Furthermore, ethanol exposure decreased expression of the anti-apoptotic molecule Bcl-2 and promoted expression of the pro-apoptotic molecule BAX in the cells. These findings suggest that ethanol pretreatment can sensitize T cells to AICD (Kapasi et al. 2003). In vivo studies in humans confirmed these observations, demonstrating that binge drinking (i.e., consuming 5 to 7 drinks within 90 to 120 minutes) promoted T-cell apoptosis and decreased Bcl-2 expression (Kapasi et al. 2003). In addition to moderating alcohol intake and getting enough sleep, there are also other lifestyle factors that can strengthen our immune system. Eating when you use/abuse alcohol your resistance to colds increases a healthy diet rich in fruits, vegetables, and whole grains provides our body with essential nutrients that support immune function.

• It’s also vital to stay well-hydrated and maintain a healthy lifestyle, including getting enough sleep, eating a balanced diet, and engaging in regular physical activity.
• Dr. Illhem Messaoudi, a commenter on the research article and researcher who also studies alcohol’s effect on the immune system, explained to Medical Daily in an email just how extensive this harm can be.
• These findings suggest that ethanol pretreatment can sensitize T cells to AICD (Kapasi et al. 2003).
• Thus, studies in C57BL/6 mice demonstrated that chronic ethanol consumption (20 percent ethanol in water for up to 6 months) decreased the frequency of naïve T cells and increased the percentage of memory T cells (Song et al. 2002; Zhang and Meadows 2005).
• Finally, chronic alcohol exposure in utero interferes with normal T-cell and B-cell development, which may increase the risk of infections during both childhood and adulthood.

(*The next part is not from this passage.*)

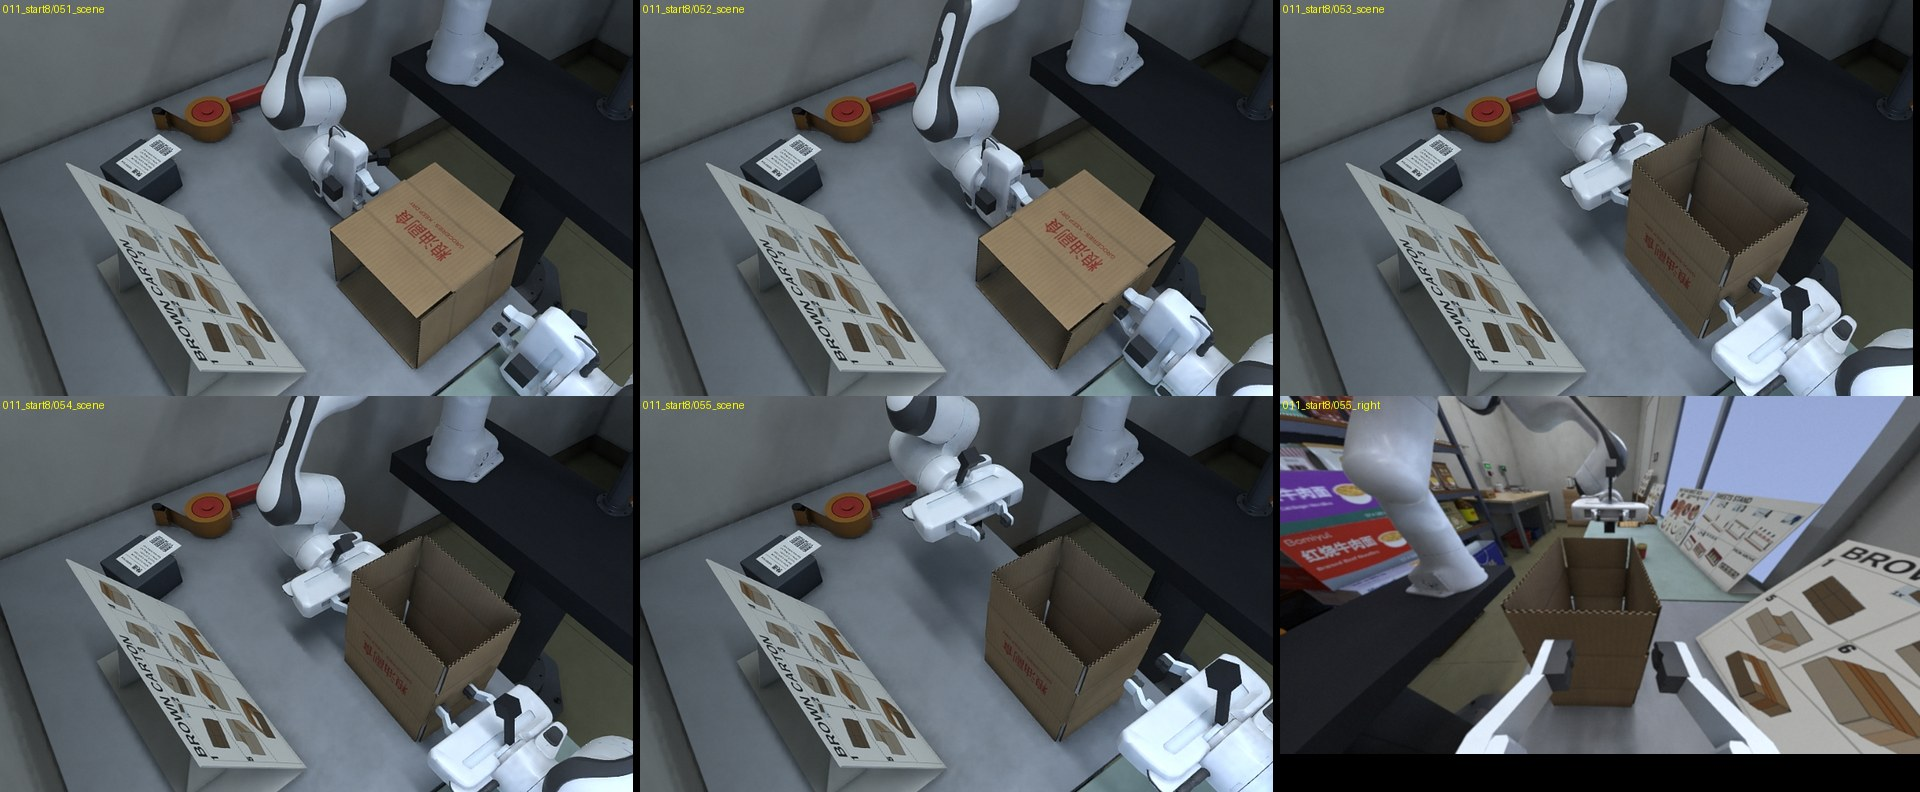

Effects of Moderate Ethanol Consumption on Adaptive Immunity

Other studies were conducted using a precursor cell type called oligoclonal-neonatal-progenitor (ONP) cells, which in vitro can differentiate either into B lymphocytes or into other white and red blood cells (i.e., myeloid cells), depending on the cytokines to which they are exposed. Similarly, ONP cells isolated from newborn mice and cultured in vitro in the presence of 100 mM ethanol for 12 days failed to respond to IL-7 and commit to the B lineage, suggesting intrinsic defects (Wang et al. 2011). Additional investigations demonstrated that alcohol affects ONP cell differentiation into B lineage at a late stage by down-regulating the expression of several transcription factors (e.g., EBF and PAX5) and cytokine receptors, such as the IL-7 receptor (IL-7Ra) (Wang et al. 2009). In summary, these studies suggest that chronic alcohol abuse in humans and animal models results in lymphopenia, increased T-cell differentiation and activation, and reduced migration (see figure 1). These changes in turn compromise the organism’s ability to respond to pathogens and contribute to increased susceptibility to infections.